There are particular harms for children, who make up the majority of Prevent referrals. Even if they have not been previously known to social services, a Prevent referral is shared with children’s services and this information is kept for 25 years after the child’s 18th birthday. It would therefore still be available when that child is an adult and has children of their own, thus impacting any future assessment concerning their own children and any children’s services interventions.

The report includes case studies of children who have experienced harms as a result of being referred to Prevent. These include a 16-year-old who when trying to enroll at a Sixth Form College was instead questioned about incidents that had led to a Prevent referral at his secondary school more than two years prior. His place at the school was then withdrawn on the basis of “new information” that the Sixth Form College had been given by his secondary school.

About Prevent

Teachers, social workers, doctors and people working for other public authorities are required to refer individuals to Prevent if they are showing signs of radicalisation and if they meet a threshold defined by section 36 of the Counter Terrorism and Security Act 2015. If they agree, the individual can undertake an intervention under the Channel programme that assists in their deradicalisation via a multi-agency process. The overwhelming majority – on average around 90% over the last five years – of Prevent referrals do not meet these thresholds.

There have been several high profile cases where children have been referred to Prevent on spurious grounds, including a four year old child who was referred because his nursery teacher misheard ‘cucumber’ for ‘cookerbomb’.

Recommendations

ORG is calling on the government to:

  • Impose an immediate moratorium on Prevent referrals.
  • Introduce a blanket ban on the retention of data where thresholds under section 36 of the Counter Terrorism and Security Act are not met.
  • Ultimately end the Prevent Duty to free resources to focus on evidence-based counter-terrorism strategies rather than speculative pre-crime guesswork.

Quotes

“This is just another example of the blanket retention of data and unnecessary mass surveillance by the government. Not only is the Prevent policy ineffective, it is used as a vehicle to retain the data of hundreds of people every year with little purpose. Despite the lack of utility to state security, these referrals – and their storage, retention and sharing – can have disruptive and lasting impacts on individuals, including children as young as 6-years-old. The vast scope and opacity of sharing across databases and bodies means those referred under Prevent have little opportunity to exercise their data rights and have erroneous data about them removed.
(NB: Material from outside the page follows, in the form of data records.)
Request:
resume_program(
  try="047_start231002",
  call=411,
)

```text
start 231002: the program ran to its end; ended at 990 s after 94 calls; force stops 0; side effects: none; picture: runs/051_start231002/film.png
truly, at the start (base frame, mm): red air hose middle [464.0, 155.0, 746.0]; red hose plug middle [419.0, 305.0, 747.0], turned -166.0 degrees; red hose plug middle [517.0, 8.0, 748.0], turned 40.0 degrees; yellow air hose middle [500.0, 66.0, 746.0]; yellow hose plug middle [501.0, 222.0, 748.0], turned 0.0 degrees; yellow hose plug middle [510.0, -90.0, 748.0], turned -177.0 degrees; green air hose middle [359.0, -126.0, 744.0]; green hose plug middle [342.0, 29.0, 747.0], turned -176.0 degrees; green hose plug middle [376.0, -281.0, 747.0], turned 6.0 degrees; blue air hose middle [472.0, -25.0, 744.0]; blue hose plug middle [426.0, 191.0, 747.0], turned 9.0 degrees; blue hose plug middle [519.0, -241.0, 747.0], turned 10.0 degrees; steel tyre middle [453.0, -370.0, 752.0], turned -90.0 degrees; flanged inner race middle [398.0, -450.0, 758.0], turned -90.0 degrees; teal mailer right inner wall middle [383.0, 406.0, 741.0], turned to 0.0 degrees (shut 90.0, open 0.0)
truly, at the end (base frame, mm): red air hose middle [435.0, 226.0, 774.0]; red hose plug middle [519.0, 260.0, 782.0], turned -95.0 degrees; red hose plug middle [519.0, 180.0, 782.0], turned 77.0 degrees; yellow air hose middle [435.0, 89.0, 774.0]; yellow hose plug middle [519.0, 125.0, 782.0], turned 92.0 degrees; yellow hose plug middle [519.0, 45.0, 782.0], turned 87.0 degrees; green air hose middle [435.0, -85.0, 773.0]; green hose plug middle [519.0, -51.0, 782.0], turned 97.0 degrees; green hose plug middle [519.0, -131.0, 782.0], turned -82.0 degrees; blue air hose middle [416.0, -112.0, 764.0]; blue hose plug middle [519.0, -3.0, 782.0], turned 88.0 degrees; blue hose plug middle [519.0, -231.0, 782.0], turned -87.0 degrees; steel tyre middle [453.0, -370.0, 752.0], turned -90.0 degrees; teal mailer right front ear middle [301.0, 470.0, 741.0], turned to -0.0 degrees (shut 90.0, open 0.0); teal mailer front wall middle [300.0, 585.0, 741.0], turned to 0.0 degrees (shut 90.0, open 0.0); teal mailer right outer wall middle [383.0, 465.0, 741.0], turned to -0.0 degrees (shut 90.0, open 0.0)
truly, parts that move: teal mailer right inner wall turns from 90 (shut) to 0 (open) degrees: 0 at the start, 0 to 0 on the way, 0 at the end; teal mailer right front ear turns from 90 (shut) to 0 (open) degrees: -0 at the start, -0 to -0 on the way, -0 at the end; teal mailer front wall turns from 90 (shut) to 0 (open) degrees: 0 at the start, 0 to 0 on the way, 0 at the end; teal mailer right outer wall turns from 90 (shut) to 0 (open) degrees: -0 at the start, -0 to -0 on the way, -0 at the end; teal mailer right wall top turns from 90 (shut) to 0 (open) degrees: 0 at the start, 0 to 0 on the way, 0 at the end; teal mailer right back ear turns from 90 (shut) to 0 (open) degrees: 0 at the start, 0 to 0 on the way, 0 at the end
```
It’s time to scrap Prevent, to stop treating potentially vulnerable individuals as suspects to some future crime and allow people including students, safe spaces to process the world around them without fearing it will have them marked for life.”

Sophia Akram, ORG Programme Manager

“Prevent Watch has documented hundreds of cases where children have been inappropriately referred to Prevent and yet their data is stored across numerous databases. We cannot overlook how our children’s data is being handled following a Prevent referral, and we are only just starting to see the harms of this. We must advocate for children’s data rights and demand robust safeguards to them from the shadowy practices of Prevent. Open Rights Group’s report reveals the systemic abuse of data that we at Prevent Watch have documented over the last nine years and emphasises the urgent need to prioritise individual rights, particularly children’s rights, over speculative pre-crime interventions.”

Dr Layla Aitlhadj, Director and Senior caseworker at Prevent Watch

Case Studies

Sami, aged 6
Personal data about Sami, aged 6, was held in a database controlled by Counter Terrorism Police, because his father had refused to engage with the Prevent programme. It took his parents considerable time and effort to get his data removed.

Munir, aged 17
Munir’s secondary school shared his safeguarding file with information on his Prevent referral with his sixth form. When Munir got in trouble for breaching the dress code by wearing his Islamic dress outside of agreed Friday prayer times and discontinued an A level that he felt was antithetical to his views as a Muslim, the school accused him of not having inclusive values. His Prevent referral was referenced as further evidence of this, and he was sent home.

Tarik, aged 16
Tarik’s place at a sixth form college was withdrawn because of a Prevent referral made two years previously. Tarik thought he was going to enrol at the sixth form but was instead questioned about his religious views and opinions on jihad without his parents or a safeguarding officer present.

Notes to Editor:
Open Rights Group, with support from Prevent Watch and Lewis & Klein Associates, have looked at case studies, policies, and guidance supplied in the public domain and through freedom of information (FOI) requests and outlined a snapshot of how data is retained, stored, and shared under Prevent. These findings are the basis of our report.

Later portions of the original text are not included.